Biaya Ekonomi RI Tinggi Akibat Gratifikasi, Suap dan Korupsi Mewabah Minggu, 25/12/2011 11:34 WIB
Jakarta - Masih maraknya gratifikasi, suap dan korupsi di Indonesia mengakibatkan biaya ekonomi yang tinggi. Hal tersebut menjadi salah satu faktor pertumbuhan ekonomi RI tidak maksimal.
Dalam Refleksi Akhir Tahun Pusat Pelaporan dan Analisis Transaksi Keuangan (PPATK) Wakil Kepala PPATK Agus Santoso mengemukakan bahwa percepatan pertumbuhan ekonomi Indonesia hanya akan bisa dipercepat apabila ekonomi biaya tinggi bisa dihapuskan.

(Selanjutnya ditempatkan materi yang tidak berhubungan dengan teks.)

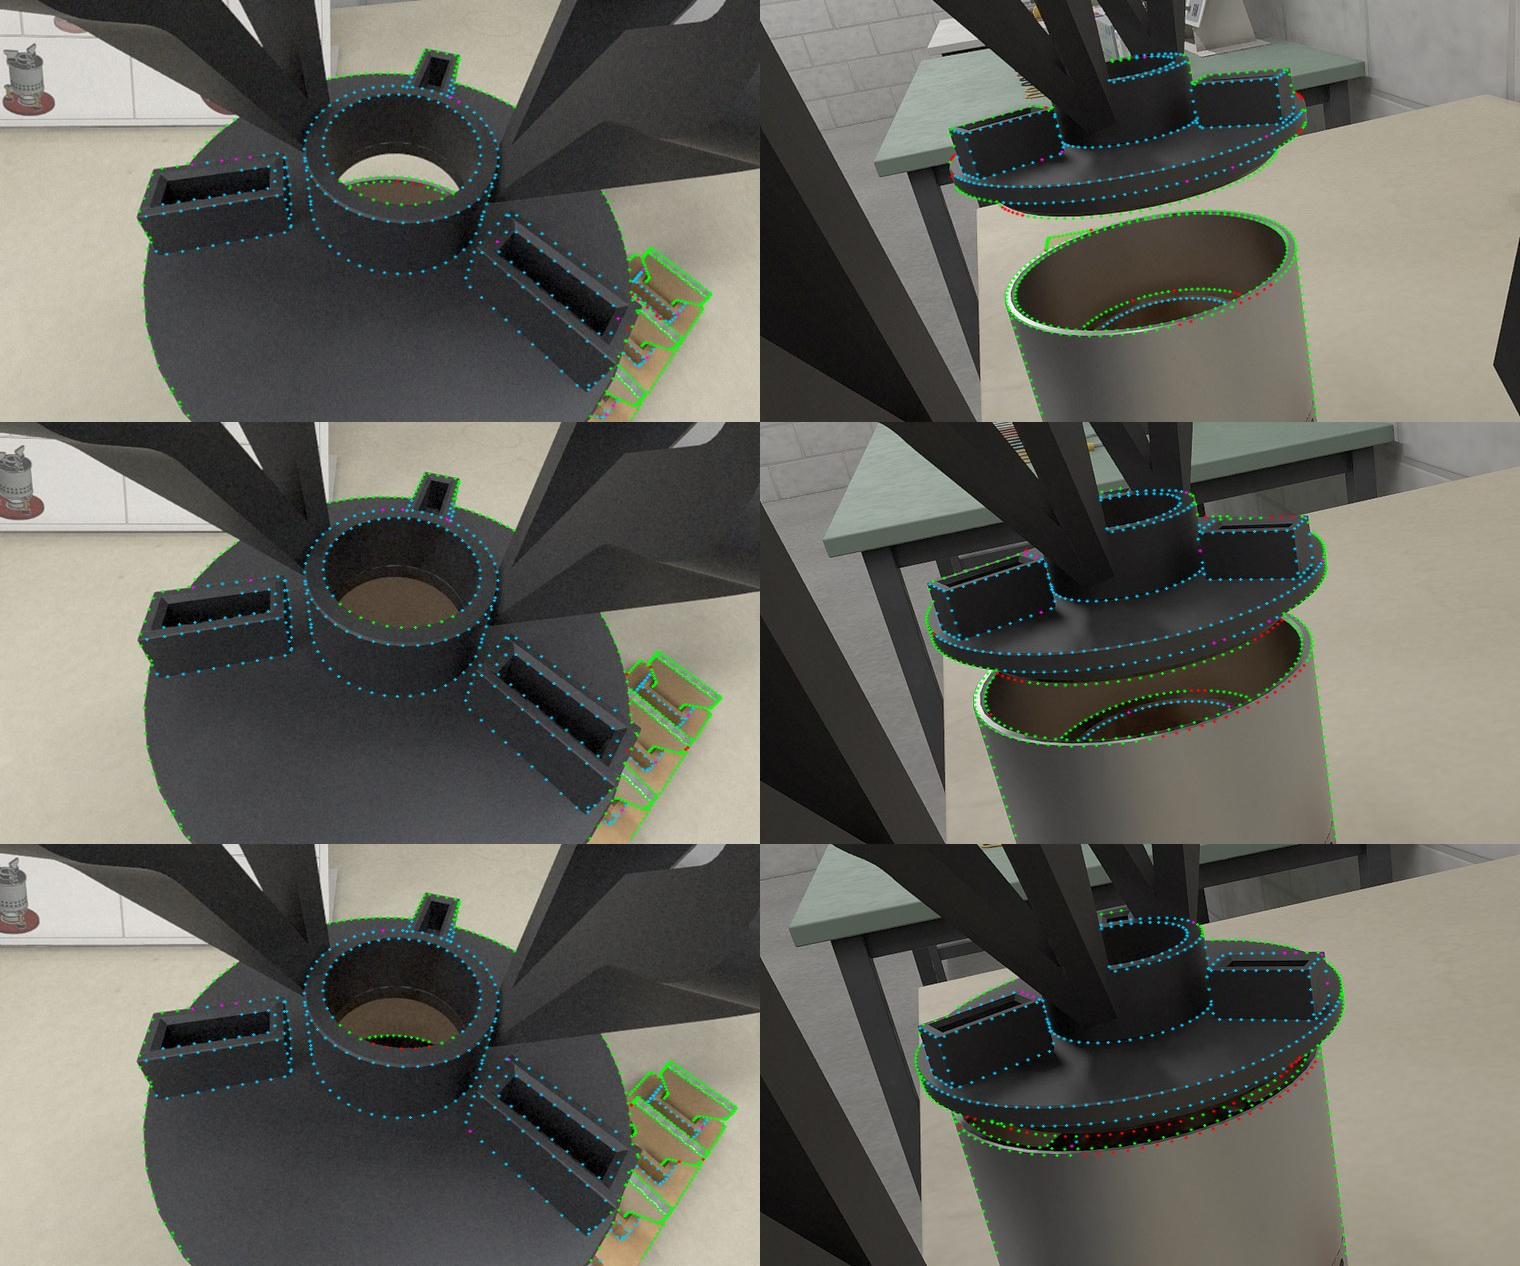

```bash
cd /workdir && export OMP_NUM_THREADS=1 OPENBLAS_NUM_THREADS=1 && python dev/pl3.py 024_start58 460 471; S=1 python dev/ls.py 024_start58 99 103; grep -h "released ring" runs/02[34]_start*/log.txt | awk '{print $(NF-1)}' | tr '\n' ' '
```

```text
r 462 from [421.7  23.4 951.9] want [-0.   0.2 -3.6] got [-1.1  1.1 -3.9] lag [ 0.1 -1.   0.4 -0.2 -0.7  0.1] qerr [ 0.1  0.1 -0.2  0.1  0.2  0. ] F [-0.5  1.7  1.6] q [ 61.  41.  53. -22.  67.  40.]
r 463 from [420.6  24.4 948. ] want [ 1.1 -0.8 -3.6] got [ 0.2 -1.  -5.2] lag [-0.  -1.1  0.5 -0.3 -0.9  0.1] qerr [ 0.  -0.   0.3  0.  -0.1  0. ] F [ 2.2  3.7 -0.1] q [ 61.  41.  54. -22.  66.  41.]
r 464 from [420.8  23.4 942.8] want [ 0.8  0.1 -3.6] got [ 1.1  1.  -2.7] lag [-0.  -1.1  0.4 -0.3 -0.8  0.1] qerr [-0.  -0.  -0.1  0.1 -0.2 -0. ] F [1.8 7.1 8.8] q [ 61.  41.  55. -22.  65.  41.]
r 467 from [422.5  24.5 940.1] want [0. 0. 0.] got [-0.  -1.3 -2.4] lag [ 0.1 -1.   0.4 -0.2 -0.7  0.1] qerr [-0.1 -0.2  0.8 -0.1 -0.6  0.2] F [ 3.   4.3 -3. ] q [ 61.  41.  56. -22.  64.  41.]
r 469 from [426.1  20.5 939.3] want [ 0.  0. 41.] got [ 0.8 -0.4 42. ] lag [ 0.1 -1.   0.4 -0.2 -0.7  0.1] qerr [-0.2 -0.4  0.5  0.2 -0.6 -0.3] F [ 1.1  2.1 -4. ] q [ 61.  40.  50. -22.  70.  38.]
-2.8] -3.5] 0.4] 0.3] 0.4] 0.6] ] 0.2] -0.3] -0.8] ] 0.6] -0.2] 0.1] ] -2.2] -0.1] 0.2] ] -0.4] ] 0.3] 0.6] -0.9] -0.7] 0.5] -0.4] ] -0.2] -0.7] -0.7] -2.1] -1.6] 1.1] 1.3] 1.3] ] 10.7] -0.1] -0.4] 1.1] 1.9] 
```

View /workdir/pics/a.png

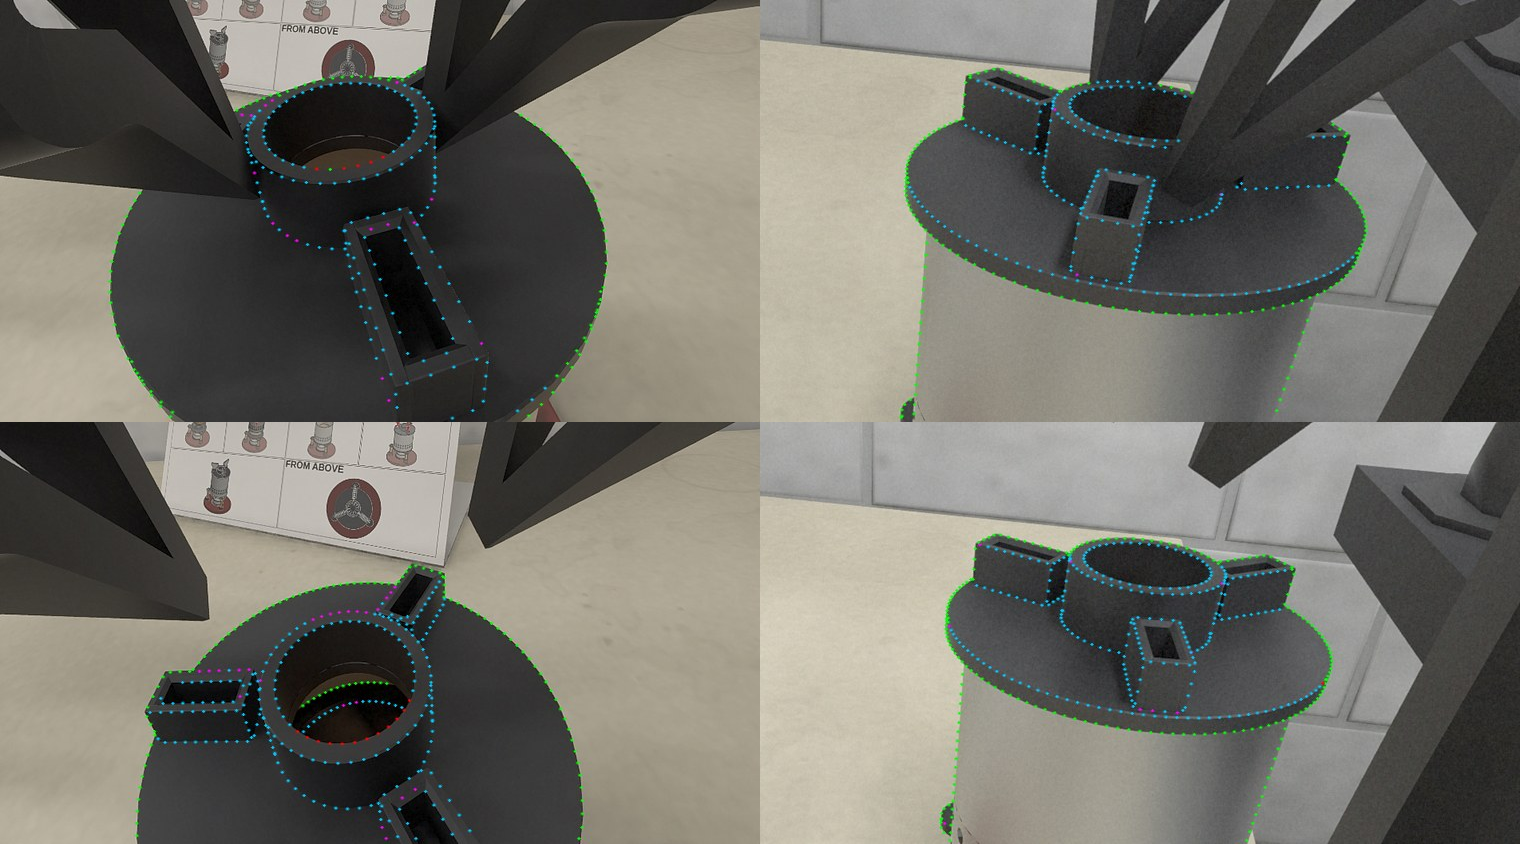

"Salah satu faktor ekonomi biaya tinggi adalah gratifikasi, suap, dan korupsi. Walaupun Indonesia sudah dikategorikan sebagai investment grade, namun apabila untuk memulai bisnis selalu saja terbentur pada persoalan seputar ekonomi biaya tinggi tadi," jelas Agus ketika berbincang dengan detikFinance di Jakarta, Minggu (25/12/2011).
Dijelaskan Agus hal tersebut mengakibatkan pertumbuhan ekonomi nasional akan terkendala. Berdarkan hasil analisis PPATK, Agus mengatakan korupsi masih akan menjadi wabah kedepan.
"Tren korupsi sampai dengan 3 tahun ke depan diperkirakan akan tetap tinggi apabila sistem anggaran dan pengawasan efektifitas penggunaan anggaran negara tidak segera diperbaiki," tegasnya.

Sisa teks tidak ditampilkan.